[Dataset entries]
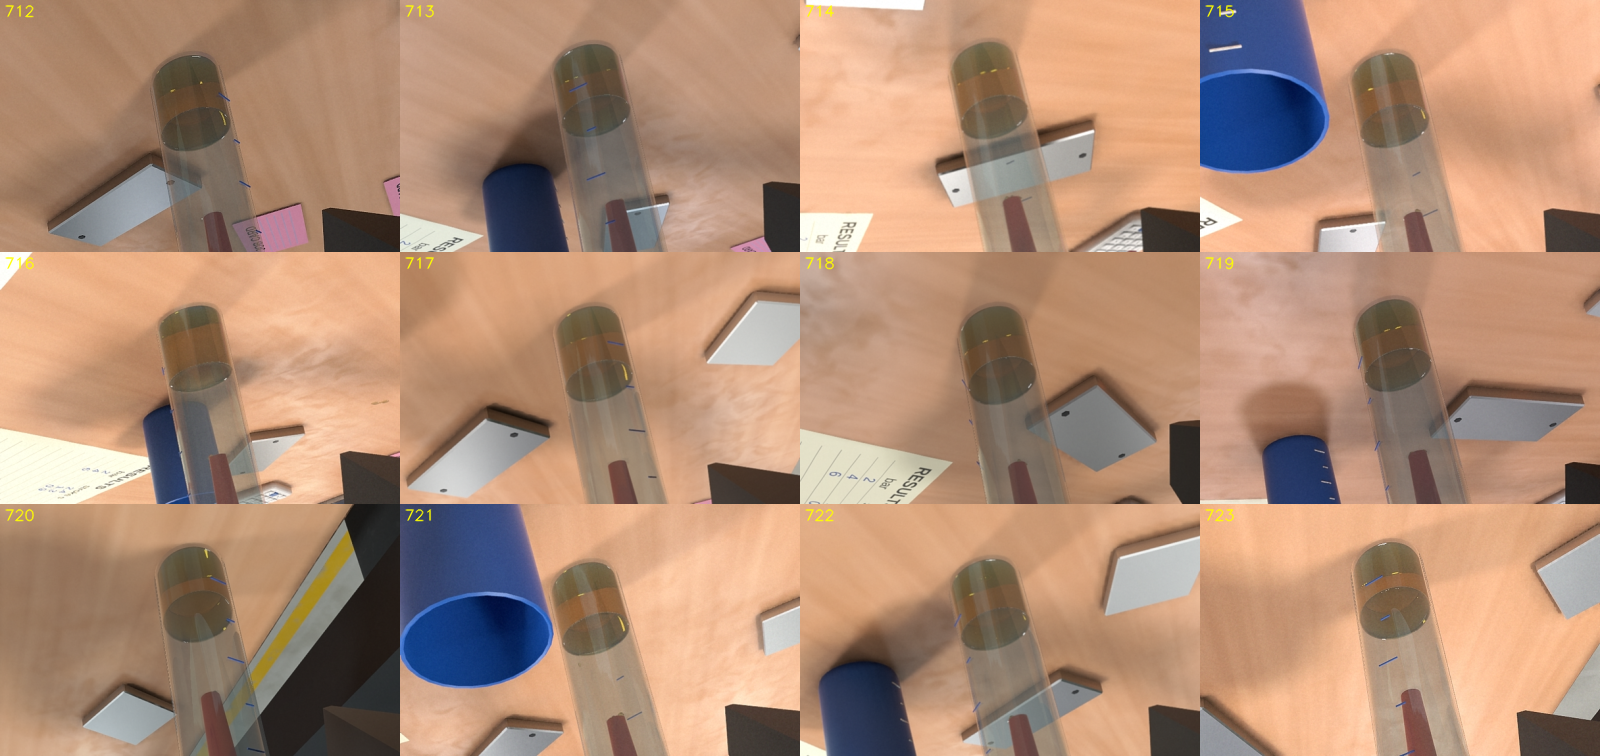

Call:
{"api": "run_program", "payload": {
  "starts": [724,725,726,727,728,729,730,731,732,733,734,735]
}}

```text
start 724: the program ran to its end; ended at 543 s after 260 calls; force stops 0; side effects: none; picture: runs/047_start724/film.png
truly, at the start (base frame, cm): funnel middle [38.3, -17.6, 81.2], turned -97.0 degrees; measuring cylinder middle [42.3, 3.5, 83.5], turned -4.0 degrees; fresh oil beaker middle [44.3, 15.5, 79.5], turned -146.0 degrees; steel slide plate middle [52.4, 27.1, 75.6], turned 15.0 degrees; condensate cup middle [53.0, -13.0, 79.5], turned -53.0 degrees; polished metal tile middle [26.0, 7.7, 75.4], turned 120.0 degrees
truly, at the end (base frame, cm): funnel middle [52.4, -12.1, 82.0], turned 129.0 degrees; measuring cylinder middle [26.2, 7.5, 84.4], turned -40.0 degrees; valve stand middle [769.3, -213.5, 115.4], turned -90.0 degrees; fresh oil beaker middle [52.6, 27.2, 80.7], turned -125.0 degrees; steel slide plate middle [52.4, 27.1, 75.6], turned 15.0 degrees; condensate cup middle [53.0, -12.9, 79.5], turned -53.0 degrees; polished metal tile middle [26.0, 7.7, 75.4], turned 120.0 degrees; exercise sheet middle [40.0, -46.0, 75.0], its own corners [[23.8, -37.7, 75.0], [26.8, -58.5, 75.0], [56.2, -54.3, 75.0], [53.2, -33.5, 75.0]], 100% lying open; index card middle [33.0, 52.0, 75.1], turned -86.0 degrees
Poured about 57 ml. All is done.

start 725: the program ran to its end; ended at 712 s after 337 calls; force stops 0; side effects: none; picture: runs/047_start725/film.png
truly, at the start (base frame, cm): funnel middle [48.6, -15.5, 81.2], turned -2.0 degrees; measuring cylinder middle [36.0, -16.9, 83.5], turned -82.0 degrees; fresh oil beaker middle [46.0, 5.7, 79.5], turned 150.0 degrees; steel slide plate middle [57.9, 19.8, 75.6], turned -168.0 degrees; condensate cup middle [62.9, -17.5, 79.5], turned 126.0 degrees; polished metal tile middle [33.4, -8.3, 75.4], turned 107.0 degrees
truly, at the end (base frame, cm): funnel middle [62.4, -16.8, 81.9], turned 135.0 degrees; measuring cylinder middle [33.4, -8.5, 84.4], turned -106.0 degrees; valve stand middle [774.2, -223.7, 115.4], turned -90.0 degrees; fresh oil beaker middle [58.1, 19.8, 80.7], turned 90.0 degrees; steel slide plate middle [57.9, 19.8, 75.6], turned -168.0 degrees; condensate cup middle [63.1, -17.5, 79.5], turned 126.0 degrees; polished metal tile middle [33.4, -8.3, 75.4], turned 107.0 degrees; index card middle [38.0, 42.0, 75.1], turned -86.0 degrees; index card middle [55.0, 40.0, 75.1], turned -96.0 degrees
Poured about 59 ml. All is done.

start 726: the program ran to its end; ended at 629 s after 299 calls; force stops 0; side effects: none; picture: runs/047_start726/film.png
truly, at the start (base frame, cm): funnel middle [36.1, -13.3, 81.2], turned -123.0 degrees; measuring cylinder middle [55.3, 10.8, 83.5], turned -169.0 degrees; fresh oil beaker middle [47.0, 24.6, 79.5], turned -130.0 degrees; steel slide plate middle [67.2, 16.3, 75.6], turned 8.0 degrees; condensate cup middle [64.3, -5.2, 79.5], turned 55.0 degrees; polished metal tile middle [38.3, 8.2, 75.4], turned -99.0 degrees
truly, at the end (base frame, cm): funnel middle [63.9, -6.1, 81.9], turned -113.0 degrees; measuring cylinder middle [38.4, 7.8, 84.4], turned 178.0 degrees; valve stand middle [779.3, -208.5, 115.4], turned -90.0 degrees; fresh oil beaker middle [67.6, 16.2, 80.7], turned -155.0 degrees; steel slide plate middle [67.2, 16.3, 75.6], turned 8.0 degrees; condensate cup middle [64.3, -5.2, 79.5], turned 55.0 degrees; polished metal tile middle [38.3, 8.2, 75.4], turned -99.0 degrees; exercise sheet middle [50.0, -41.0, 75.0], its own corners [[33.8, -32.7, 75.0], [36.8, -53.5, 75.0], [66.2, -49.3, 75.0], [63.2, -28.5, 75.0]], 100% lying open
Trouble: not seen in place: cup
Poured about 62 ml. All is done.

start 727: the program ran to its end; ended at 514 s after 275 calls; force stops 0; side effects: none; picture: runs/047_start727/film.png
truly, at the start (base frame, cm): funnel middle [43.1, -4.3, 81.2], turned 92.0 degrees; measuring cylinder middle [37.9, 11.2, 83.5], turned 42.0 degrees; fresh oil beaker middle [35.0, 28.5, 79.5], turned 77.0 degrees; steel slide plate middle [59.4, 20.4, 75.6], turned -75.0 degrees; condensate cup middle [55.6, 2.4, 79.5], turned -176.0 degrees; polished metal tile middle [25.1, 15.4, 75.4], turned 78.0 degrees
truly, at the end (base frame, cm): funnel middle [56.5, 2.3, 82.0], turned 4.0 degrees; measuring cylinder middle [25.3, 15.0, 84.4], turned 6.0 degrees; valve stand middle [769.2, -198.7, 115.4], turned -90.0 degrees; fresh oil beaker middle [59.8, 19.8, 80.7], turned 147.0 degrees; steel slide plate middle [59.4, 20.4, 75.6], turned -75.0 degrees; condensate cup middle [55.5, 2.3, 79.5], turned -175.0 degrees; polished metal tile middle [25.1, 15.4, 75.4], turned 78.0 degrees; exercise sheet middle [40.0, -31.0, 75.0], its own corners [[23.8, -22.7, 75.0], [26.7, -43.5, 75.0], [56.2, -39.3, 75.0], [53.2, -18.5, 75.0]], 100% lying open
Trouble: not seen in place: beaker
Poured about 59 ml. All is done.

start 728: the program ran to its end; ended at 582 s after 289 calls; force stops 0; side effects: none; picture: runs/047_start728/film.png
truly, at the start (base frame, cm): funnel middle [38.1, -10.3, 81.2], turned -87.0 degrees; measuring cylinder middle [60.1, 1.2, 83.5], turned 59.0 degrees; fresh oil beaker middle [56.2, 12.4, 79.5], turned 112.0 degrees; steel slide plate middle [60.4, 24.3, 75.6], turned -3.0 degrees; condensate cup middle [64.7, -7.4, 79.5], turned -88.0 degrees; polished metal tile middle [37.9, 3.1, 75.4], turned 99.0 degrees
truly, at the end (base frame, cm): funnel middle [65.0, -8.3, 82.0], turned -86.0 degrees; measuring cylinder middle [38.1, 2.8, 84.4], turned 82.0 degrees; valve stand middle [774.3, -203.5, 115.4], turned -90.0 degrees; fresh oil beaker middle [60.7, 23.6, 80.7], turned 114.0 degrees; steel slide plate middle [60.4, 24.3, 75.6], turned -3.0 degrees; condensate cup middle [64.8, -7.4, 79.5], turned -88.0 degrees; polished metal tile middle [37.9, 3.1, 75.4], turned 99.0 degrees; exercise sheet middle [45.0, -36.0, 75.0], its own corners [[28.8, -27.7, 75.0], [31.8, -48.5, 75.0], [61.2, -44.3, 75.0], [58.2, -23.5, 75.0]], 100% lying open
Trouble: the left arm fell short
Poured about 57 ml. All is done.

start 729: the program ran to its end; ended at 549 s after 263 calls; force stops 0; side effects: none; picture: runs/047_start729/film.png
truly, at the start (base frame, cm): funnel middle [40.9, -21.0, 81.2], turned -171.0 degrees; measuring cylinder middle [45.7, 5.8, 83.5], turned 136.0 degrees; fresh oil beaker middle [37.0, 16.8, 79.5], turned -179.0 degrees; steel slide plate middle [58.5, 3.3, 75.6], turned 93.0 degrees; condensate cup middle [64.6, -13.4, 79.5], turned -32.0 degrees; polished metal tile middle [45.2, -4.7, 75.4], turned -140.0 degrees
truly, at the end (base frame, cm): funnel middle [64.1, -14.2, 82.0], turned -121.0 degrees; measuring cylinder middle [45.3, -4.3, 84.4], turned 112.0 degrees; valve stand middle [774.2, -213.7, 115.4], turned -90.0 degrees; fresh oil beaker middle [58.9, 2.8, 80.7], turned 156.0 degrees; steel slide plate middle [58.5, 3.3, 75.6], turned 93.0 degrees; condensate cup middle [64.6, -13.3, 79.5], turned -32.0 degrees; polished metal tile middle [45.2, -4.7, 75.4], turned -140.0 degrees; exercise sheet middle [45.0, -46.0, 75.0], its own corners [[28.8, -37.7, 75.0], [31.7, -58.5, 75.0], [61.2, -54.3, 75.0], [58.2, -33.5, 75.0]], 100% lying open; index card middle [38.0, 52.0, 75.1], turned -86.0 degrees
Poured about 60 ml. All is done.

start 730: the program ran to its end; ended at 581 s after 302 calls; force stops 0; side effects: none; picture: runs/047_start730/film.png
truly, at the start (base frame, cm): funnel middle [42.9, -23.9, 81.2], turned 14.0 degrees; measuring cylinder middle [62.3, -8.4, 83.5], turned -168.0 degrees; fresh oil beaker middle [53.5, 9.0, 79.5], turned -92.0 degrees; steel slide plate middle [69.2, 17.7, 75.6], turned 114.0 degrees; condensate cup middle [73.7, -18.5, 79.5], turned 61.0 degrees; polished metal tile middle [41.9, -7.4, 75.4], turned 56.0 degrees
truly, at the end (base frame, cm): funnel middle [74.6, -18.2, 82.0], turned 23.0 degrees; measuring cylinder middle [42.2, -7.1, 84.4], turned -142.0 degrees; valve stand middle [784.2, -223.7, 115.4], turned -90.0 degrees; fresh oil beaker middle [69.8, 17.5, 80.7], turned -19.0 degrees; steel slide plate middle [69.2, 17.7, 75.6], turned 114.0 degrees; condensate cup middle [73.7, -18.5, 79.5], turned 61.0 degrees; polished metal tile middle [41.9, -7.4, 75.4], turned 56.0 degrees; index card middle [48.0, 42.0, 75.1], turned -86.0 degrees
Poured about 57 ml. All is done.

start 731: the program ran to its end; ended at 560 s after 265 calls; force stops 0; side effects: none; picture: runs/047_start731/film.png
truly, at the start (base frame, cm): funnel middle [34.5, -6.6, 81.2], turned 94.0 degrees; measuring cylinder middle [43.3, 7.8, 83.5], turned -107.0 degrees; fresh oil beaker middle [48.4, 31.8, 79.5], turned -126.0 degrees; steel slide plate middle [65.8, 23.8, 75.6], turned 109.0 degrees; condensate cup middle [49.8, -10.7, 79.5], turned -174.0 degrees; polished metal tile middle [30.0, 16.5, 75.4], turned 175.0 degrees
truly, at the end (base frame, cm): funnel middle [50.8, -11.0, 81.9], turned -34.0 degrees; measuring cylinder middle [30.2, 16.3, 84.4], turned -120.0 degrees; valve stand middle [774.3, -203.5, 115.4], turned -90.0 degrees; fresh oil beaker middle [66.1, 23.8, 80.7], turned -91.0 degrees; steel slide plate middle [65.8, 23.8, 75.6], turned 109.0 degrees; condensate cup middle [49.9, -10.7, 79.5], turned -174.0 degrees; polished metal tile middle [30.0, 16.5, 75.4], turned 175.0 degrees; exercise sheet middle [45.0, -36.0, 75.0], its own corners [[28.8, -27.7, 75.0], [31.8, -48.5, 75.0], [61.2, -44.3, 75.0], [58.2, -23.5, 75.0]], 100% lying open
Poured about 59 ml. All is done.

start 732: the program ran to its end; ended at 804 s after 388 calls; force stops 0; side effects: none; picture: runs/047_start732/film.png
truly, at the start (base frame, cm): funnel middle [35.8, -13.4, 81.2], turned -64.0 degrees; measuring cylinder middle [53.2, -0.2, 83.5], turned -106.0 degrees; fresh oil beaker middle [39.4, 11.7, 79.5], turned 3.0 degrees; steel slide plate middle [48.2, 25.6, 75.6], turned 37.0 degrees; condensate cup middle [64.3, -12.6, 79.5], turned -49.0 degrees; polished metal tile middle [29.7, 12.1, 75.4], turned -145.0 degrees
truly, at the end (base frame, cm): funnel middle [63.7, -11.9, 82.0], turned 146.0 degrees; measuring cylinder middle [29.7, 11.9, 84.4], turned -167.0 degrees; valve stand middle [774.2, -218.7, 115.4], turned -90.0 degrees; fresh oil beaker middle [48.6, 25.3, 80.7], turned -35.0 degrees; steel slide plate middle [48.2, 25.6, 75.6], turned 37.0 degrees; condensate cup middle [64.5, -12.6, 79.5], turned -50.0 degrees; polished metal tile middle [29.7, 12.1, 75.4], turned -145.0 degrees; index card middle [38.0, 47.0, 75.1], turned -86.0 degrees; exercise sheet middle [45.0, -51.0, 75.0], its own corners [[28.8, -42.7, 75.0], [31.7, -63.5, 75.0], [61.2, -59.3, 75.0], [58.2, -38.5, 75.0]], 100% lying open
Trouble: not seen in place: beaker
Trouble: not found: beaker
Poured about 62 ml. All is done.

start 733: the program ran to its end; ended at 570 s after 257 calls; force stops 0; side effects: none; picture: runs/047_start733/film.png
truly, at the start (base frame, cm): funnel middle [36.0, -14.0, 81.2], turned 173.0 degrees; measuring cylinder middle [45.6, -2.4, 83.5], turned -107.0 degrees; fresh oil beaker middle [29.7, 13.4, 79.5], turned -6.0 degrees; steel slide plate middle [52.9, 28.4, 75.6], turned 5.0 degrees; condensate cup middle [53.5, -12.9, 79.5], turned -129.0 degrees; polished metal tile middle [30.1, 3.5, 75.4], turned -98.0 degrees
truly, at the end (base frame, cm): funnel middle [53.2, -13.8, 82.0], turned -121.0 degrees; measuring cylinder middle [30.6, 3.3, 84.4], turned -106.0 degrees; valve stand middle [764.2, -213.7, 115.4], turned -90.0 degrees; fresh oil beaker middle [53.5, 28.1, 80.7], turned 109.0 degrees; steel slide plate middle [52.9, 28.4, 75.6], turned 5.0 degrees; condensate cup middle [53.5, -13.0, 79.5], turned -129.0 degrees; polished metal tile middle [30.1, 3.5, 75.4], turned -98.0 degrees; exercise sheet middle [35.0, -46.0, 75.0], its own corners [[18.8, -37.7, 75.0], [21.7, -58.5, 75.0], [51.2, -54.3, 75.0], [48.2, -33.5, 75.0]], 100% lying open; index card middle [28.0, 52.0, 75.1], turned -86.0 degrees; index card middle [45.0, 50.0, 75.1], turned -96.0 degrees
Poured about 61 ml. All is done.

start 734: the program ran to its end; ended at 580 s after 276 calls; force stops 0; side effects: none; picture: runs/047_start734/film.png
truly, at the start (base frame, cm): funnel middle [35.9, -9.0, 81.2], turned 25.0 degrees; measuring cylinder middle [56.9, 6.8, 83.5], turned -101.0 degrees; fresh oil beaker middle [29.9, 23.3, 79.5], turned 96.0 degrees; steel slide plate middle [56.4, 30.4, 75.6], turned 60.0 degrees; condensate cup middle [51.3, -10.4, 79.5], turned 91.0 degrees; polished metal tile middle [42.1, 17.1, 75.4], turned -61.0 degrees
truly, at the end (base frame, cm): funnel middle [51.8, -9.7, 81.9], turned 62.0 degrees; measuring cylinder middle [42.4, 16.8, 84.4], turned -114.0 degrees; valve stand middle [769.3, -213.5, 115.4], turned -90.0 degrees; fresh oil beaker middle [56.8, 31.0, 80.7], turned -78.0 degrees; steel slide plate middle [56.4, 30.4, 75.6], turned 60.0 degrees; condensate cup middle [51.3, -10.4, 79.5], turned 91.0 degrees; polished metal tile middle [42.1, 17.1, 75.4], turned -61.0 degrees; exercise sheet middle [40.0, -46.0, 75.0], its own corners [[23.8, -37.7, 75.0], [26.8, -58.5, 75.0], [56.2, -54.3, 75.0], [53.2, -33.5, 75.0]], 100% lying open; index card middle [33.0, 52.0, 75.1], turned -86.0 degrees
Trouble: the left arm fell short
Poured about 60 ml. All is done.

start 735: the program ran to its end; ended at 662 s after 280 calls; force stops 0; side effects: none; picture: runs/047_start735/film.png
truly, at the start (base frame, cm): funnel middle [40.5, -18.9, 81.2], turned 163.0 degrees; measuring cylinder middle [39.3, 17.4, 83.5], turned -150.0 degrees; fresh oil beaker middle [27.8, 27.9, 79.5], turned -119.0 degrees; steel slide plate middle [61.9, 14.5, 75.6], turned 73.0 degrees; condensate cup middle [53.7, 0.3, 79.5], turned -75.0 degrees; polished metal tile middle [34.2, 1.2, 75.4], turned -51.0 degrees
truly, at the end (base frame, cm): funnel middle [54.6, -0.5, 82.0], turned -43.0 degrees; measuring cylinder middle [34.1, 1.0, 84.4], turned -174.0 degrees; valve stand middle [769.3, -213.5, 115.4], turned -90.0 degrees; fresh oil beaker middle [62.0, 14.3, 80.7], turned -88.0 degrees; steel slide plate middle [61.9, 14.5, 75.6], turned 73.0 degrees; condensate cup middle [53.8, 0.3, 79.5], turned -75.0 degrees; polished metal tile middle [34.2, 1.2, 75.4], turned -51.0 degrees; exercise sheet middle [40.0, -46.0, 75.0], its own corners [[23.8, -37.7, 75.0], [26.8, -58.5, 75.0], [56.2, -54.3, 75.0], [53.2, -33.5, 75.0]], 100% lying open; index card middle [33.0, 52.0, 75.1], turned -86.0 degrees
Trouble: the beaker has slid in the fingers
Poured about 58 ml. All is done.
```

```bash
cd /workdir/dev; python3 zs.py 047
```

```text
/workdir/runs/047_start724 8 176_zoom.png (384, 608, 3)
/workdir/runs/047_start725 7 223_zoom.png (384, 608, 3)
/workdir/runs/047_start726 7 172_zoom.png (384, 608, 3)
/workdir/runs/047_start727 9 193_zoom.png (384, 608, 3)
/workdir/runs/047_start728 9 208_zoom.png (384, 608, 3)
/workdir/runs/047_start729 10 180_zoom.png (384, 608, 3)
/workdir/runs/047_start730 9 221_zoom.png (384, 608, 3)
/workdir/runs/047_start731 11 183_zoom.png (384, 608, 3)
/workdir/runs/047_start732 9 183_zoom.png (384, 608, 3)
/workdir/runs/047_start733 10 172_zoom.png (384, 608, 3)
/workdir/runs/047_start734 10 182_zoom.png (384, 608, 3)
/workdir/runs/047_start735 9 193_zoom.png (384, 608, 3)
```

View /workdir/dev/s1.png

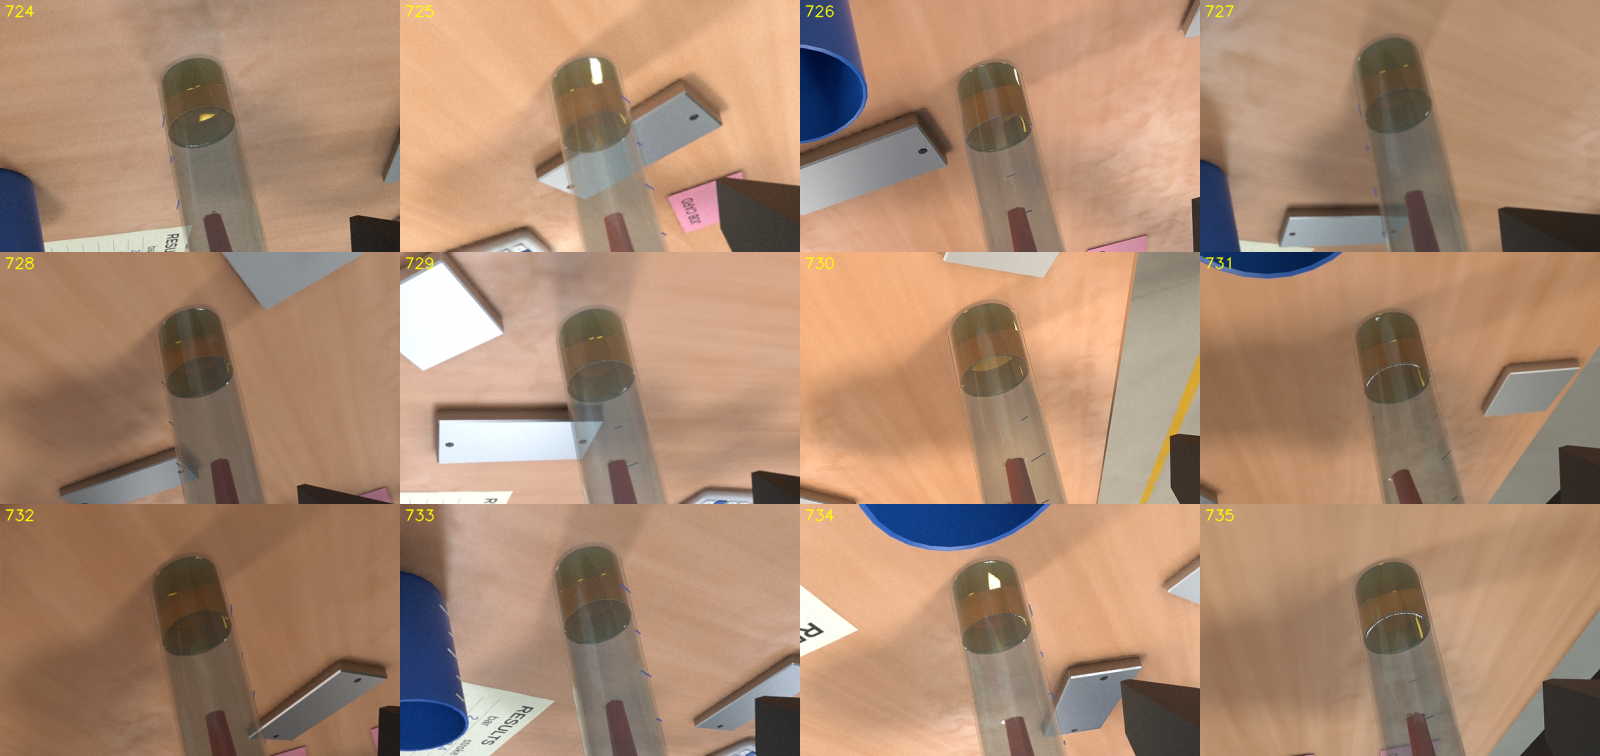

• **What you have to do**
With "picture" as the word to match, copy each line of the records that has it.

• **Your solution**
start 724: the program ran to its end; ended at 543 s after 260 calls; force stops 0; side effects: none; picture: runs/047_start724/film.png
start 725: the program ran to its end; ended at 712 s after 337 calls; force stops 0; side effects: none; picture: runs/047_start725/film.png
start 726: the program ran to its end; ended at 629 s after 299 calls; force stops 0; side effects: none; picture: runs/047_start726/film.png
start 727: the program ran to its end; ended at 514 s after 275 calls; force stops 0; side effects: none; picture: runs/047_start727/film.png
start 728: the program ran to its end; ended at 582 s after 289 calls; force stops 0; side effects: none; picture: runs/047_start728/film.png
start 729: the program ran to its end; ended at 549 s after 263 calls; force stops 0; side effects: none; picture: runs/047_start729/film.png
start 730: the program ran to its end; ended at 581 s after 302 calls; force stops 0; side effects: none; picture: runs/047_start730/film.png
start 731: the program ran to its end; ended at 560 s after 265 calls; force stops 0; side effects: none; picture: runs/047_start731/film.png
start 732: the program ran to its end; ended at 804 s after 388 calls; force stops 0; side effects: none; picture: runs/047_start732/film.png
start 733: the program ran to its end; ended at 570 s after 257 calls; force stops 0; side effects: none; picture: runs/047_start733/film.png
start 734: the program ran to its end; ended at 580 s after 276 calls; force stops 0; side effects: none; picture: runs/047_start734/film.png
start 735: the program ran to its end; ended at 662 s after 280 calls; force stops 0; side effects: none; picture: runs/047_start735/film.png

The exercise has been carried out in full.